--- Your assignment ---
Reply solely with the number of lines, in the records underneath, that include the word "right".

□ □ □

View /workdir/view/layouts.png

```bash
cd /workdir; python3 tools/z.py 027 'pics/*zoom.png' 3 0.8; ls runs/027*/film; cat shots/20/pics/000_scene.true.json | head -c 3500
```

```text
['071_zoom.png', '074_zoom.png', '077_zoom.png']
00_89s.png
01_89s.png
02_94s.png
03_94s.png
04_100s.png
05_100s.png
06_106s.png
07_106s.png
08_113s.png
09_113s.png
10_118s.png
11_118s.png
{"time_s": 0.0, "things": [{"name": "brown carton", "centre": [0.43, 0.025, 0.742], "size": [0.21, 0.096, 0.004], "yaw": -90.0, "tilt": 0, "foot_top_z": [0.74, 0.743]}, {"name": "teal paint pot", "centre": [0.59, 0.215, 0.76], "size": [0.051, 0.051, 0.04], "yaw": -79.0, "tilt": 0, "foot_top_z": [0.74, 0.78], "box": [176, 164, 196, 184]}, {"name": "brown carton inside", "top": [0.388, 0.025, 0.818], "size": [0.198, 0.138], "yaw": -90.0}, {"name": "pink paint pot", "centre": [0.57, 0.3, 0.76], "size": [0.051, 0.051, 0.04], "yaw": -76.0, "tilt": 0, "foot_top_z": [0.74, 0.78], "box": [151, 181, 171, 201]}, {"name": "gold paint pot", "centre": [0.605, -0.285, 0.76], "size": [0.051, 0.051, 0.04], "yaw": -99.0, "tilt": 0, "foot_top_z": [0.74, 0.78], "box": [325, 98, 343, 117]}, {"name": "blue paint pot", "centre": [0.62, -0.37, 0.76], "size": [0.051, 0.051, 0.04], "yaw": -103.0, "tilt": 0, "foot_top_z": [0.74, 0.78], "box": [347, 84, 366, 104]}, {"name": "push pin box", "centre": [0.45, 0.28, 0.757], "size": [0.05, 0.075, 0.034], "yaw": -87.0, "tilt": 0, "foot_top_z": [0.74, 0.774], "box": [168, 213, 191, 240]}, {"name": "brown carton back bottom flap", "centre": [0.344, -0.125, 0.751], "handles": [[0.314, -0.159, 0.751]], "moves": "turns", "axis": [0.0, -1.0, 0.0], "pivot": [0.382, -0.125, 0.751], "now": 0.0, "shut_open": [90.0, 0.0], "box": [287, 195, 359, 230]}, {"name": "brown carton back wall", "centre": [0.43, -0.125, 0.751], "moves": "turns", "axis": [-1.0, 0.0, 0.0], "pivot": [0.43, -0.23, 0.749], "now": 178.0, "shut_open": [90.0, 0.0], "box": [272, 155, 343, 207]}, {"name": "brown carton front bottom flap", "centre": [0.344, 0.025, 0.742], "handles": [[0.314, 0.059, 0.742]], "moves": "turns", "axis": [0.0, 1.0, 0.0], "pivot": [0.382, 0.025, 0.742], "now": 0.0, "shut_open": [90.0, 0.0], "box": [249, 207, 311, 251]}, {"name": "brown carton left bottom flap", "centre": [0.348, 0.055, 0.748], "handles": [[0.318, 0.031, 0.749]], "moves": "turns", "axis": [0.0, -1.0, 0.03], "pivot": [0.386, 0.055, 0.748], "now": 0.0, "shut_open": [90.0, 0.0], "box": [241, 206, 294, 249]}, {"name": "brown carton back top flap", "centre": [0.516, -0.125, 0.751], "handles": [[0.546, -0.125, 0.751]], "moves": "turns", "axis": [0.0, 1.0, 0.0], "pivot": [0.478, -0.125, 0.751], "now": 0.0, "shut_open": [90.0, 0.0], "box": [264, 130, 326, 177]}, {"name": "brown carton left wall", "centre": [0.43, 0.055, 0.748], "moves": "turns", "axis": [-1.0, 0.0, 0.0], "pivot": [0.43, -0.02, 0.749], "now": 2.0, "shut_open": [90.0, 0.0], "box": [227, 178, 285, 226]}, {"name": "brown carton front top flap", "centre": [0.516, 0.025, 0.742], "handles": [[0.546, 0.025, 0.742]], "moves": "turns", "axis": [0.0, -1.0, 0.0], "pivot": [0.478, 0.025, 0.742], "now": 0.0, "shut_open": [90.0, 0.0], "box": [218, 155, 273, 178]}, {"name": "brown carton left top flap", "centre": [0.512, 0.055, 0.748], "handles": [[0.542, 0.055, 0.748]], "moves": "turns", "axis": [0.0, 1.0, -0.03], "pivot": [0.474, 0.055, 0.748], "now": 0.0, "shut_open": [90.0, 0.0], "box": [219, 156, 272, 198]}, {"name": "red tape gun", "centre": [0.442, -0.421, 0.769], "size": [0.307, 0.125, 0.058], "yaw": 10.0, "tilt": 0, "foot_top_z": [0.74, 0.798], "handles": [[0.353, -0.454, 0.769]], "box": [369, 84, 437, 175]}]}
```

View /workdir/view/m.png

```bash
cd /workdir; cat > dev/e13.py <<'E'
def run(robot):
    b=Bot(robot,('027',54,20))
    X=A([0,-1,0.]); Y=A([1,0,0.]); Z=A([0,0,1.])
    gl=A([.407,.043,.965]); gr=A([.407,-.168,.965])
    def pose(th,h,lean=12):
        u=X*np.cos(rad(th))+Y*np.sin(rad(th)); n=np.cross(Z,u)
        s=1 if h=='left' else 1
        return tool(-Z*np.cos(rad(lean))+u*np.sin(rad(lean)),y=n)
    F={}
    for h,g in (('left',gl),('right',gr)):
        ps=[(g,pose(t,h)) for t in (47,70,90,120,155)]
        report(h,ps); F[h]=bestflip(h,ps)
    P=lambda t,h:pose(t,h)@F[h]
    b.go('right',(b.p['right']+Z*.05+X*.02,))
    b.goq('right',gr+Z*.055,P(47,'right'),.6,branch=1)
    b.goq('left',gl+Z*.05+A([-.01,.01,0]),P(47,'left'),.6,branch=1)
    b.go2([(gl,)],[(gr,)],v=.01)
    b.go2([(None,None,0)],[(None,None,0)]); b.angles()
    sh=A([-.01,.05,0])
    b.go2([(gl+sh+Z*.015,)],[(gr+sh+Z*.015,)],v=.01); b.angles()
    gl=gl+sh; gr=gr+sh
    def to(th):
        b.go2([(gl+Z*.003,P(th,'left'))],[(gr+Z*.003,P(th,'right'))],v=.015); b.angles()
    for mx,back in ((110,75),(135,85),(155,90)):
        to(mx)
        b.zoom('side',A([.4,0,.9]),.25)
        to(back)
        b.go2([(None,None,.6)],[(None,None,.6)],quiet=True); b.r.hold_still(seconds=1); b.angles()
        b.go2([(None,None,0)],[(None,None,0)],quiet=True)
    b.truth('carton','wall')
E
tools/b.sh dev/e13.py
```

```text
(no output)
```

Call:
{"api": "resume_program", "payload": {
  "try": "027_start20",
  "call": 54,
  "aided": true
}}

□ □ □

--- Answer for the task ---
4